14 February 2023

When creating a financial consolidation strategy, it is important to ensure that all automated processes and tools are integrated with one another.
Errors in financial consolidation arise from an organization’s increase in size and complexity as well as the use of obsolete or insufficient technologies by the finance department. As a result, a series of mistakes, inaccurate data, and duplications occur that may compromise the company’s compliance and the truthfulness of their remarks. As the company’s demands change, an integrated financial system guarantees that business operations can scale with the company’s growth rate.
A purpose-built consolidation system also changes the statements from a compliance requirement into an active strategic asset, enabling stakeholders, investors, and decision-makers to take initiatives knowing exactly how the company’s finances are doing. Following that, the typical financial consolidation issues that companies may encounter in 2023 are as follows:
Not Automating Financial Consolidation Processes
Some advantages of automation are plain to perceive. The company’s staff can devote more time to using their abilities in careful analysis and less time to laborious labor. Others, however, are less obvious. Various typical causes of inaccuracy are eliminated through automation. Human error is unavoidable when manual processes are used. Even the most meticulous and well-organized finance teams can make errors. Inaccuracies in financial reporting can be expensive and potentially humiliating.
The inevitable human error that results from incorrect data entry, copy/paste errors, or even adjustments to source or destination file formats that leads to unexpected (and inaccurate) findings when creating intercompany accounts can be greatly reduced by automating the close and consolidation processes. Companies can use automation to more clearly define protocol compliance and who has access to confidential financial data of the business.

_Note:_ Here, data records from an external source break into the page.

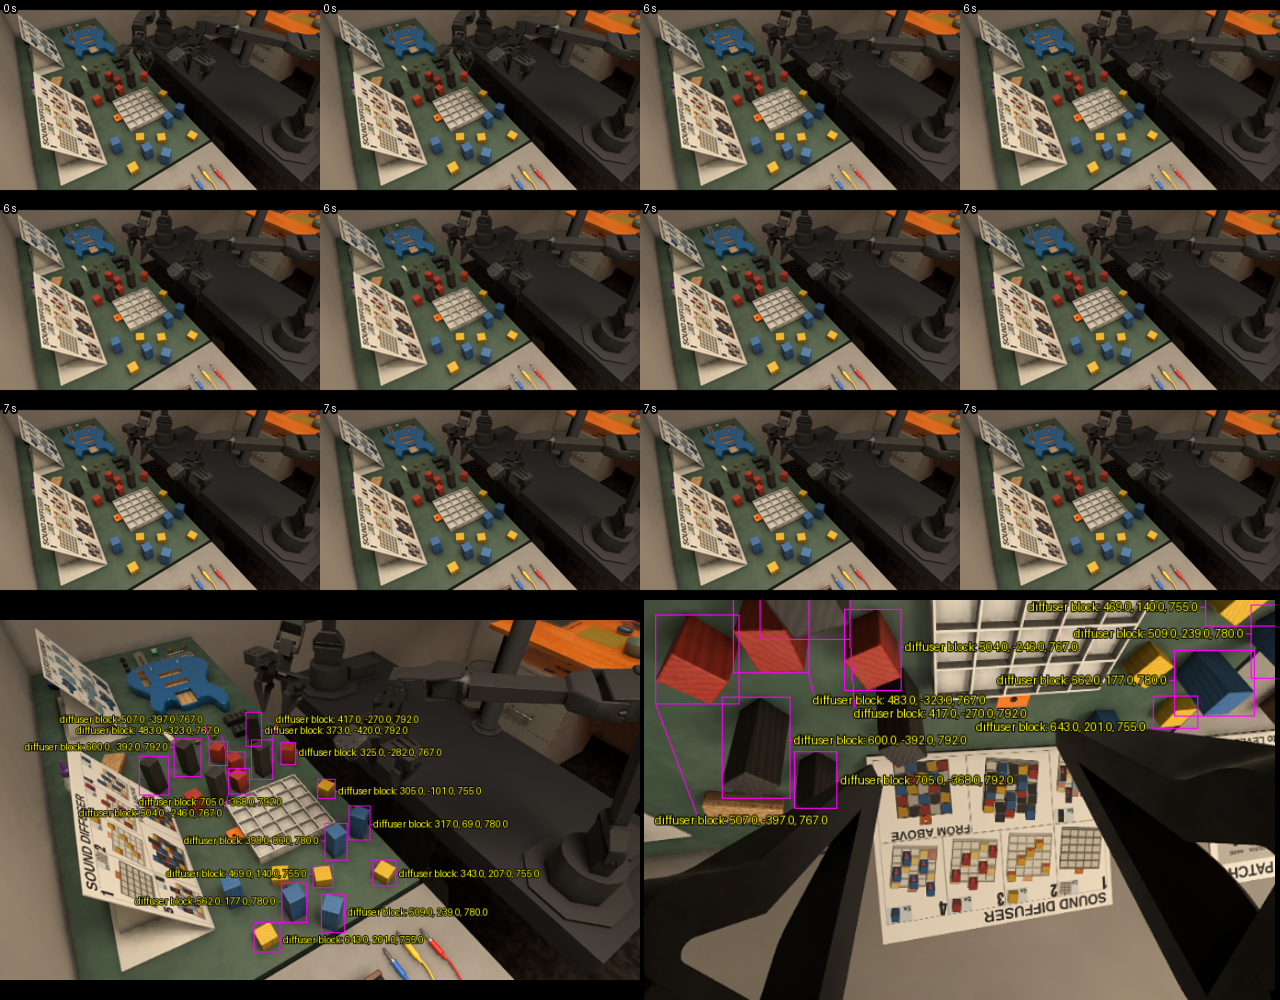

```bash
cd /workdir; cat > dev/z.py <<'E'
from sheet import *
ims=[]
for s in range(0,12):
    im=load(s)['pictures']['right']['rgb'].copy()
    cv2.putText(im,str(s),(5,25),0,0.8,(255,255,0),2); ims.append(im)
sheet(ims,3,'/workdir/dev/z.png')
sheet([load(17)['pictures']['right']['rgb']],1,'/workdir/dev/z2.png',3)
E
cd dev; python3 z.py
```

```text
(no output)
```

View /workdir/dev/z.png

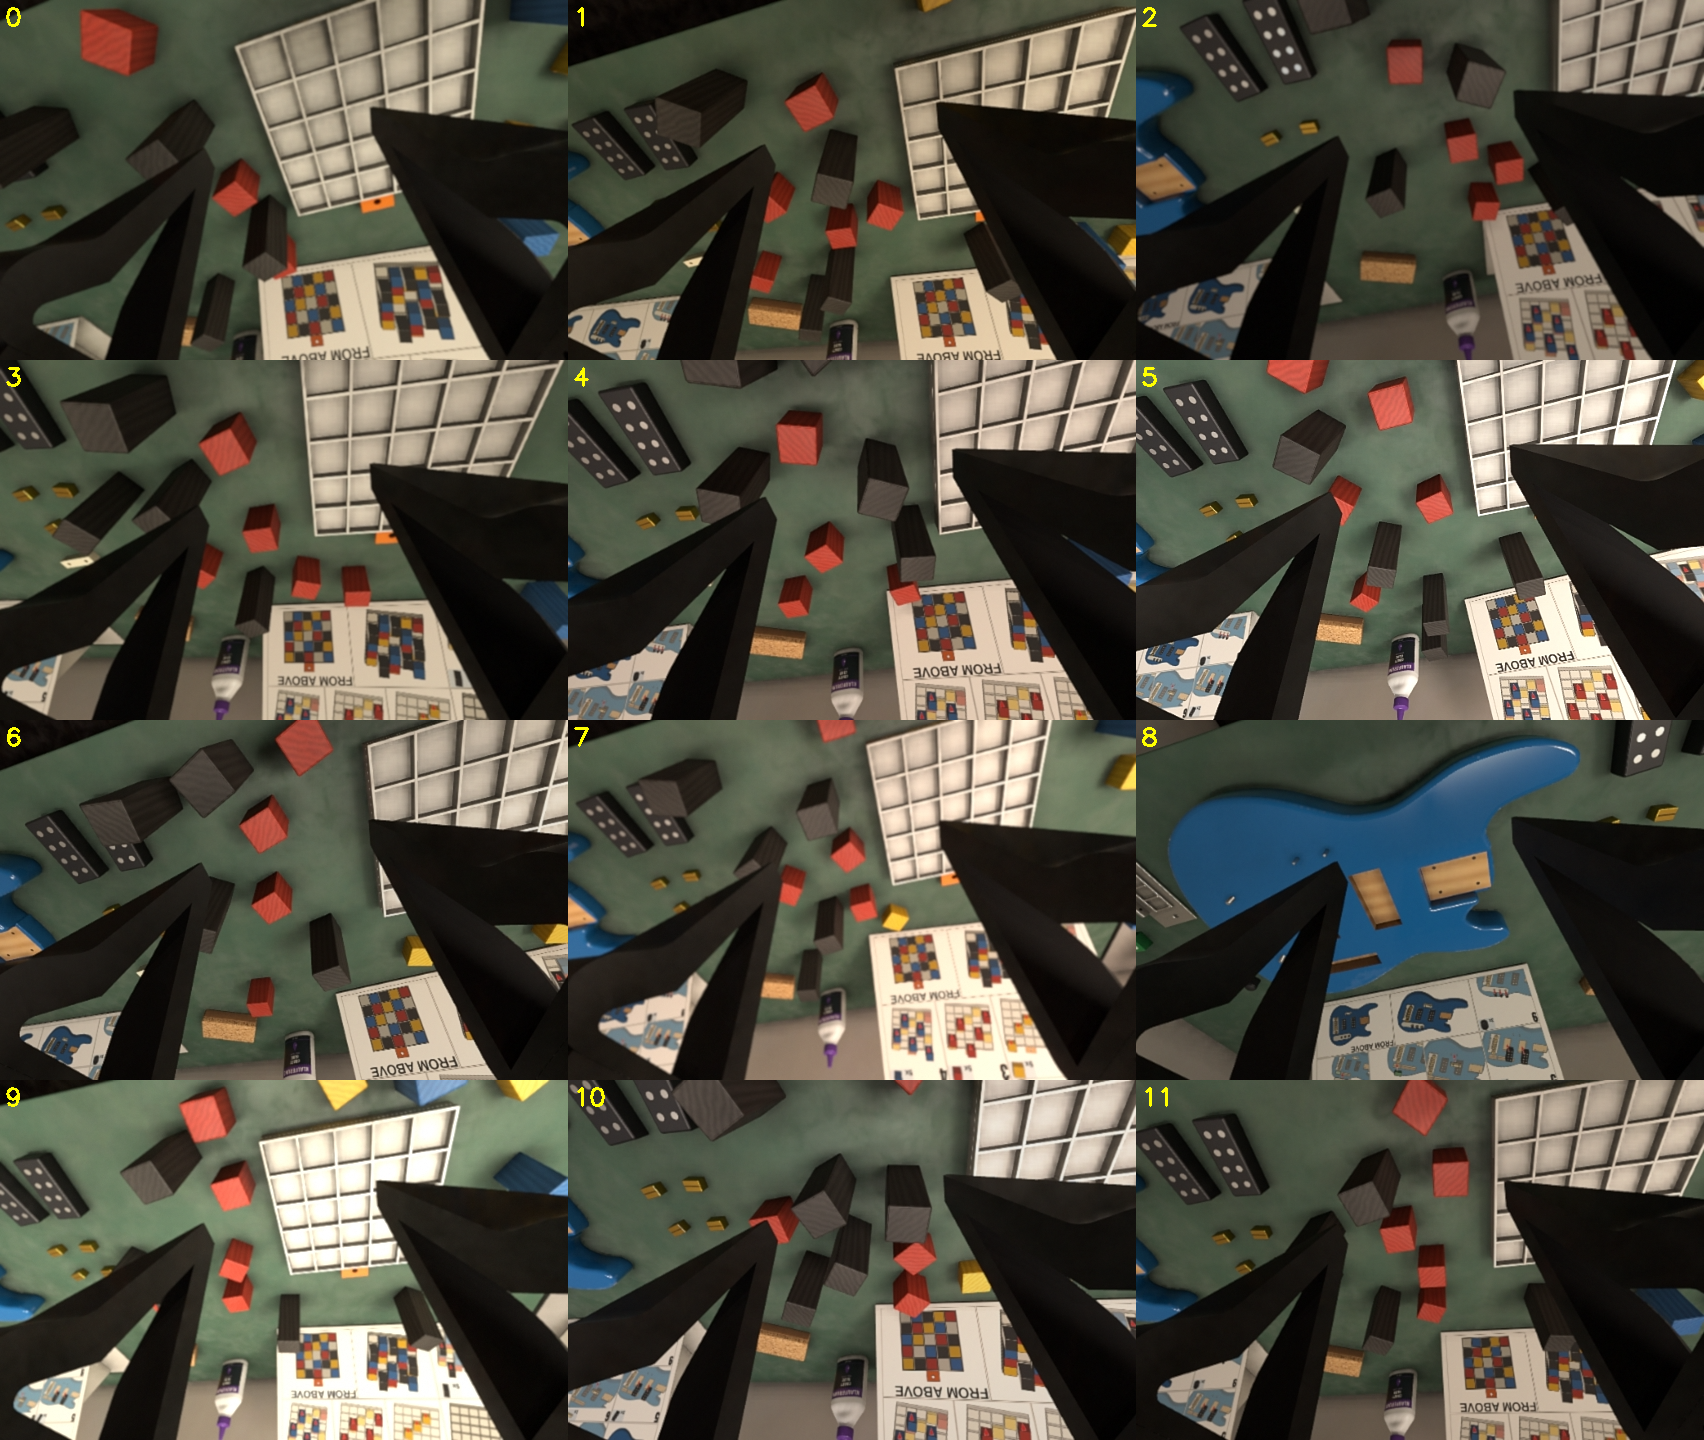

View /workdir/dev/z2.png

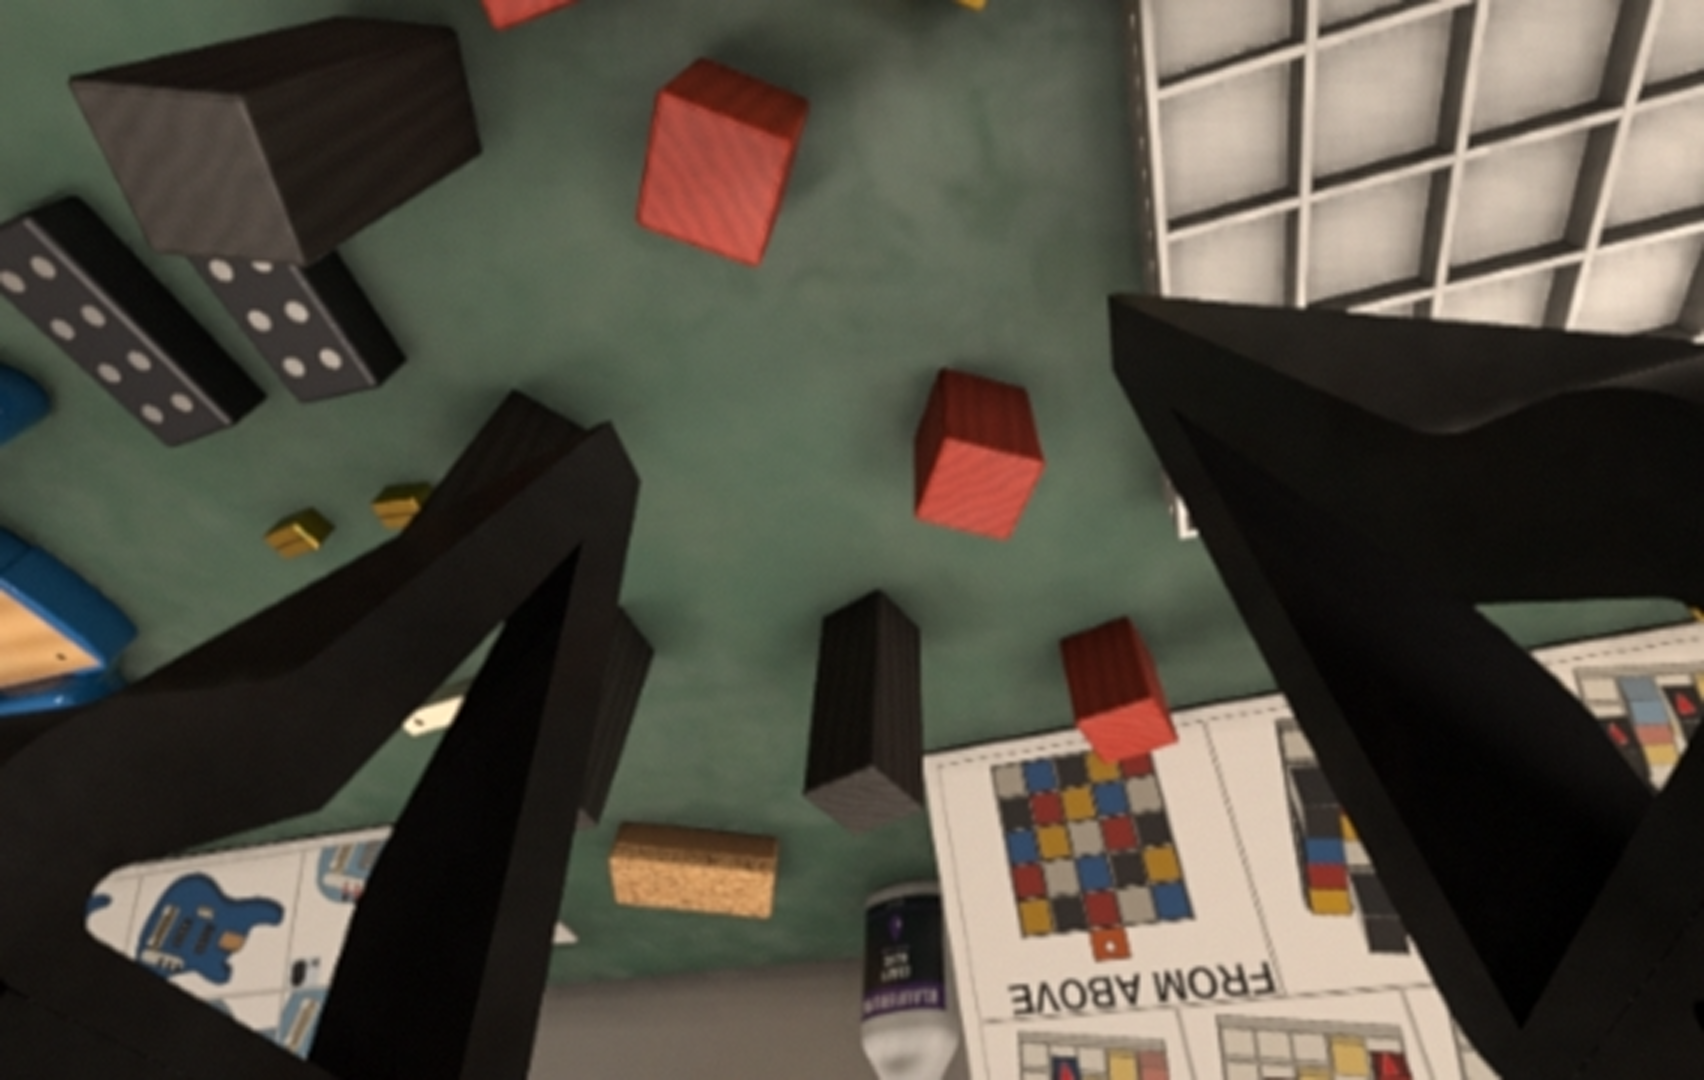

By monitoring user behavior and specific transactions, this not only avoids errors but also lowers the chance of fraud.
Automation improves real-time visibility and expedites the closing process. Leaders are keen to obtain information as quickly as possible in a company environment that is changing swiftly without losing accuracy. To improve corporate agility and responsiveness, many have shifted to more frequent reporting and planning cycles. The finance team invariably becomes mired down with time-consuming, repetitious duties when the company relies on manual methods to generate monthly reports. Automation greatly reduces friction in the procedure, speeding up the production of outcomes.
Not Using The Right Financial Consolidation Tools
Finance teams use a variety of financial planning tools, including the ERP platform, accounting software, and, maybe excessively, Microsoft Excel. Poor integration is the main issue brought on by these multi-tool processes. Many of these platforms struggle to “speak to each other,” which results in the use of mismatched file formats and a lack of data portability and visibility between the tools.
This explains why financial consolidation uses spreadsheets so frequently. From several financial sources, data is physically downloaded or exported, then manually combined within an Excel spreadsheet. This requirement can lead to problems with collaboration and visibility amongst remote stakeholders, as well as wasteful in terms of the time required to develop statements and the duplication of effort. It is best for businesses to invest in a software or system that will combine the existing tools and procedures in order to prevent this.
Select a piece of software that will facilitate the acceleration and simplification of financial consolidation procedures. Additionally, the software finance leaders choose should be adaptable and able to take into account the numerous foreign reporting standards as well as the manner the organization operates. To help the business become more focused and agile, look for software that enables easy interaction with a performance management platform.
In order to provide a higher level of transparency in their reporting, it is imperative that the company’s financial close and consolidation software be well integrated with each one of them. Finance teams should also be able to trace all of the company’s financial results back to the original data sources.
Changing Reporting Requirements
Reporting structures will alter along with external influences or as an organization’s internal structure evolves. In addition to economic conditions and market trends (for prediction and scenario planning purposes), external influences can include statutory reporting requirements. Acquisitions, mergers, joint ventures, and the adoption of new software systems and procedures are examples of internal forces.
The restrictive financial consolidation systems that rely on manually updated spreadsheets and data input are all strained by these changes. The procedure is cumbersome and ineffective because of the time needed to adapt to changes inside the system. Establishing an agile process with built-in scalability and responsiveness will enable companies to swiftly modify their reporting requirements to meet with current accounting standards and maintain the practices in line with evolving business needs.
Accuracy of data is crucial in the close and consolidation process. By taking note of these 3 key challenges, businesses will be able to take the necessary steps to further streamline their processes and enhance accuracy in their reporting. Now that we have entered the age of automation and technology, having too many tools that do not work cohesively with one another can also pose a problem. When creating a financial consolidation strategy, it is important to ensure that all automated processes and tools are integrated with one another so that the finance team does not spend too much time on just figuring out how to get the data they need.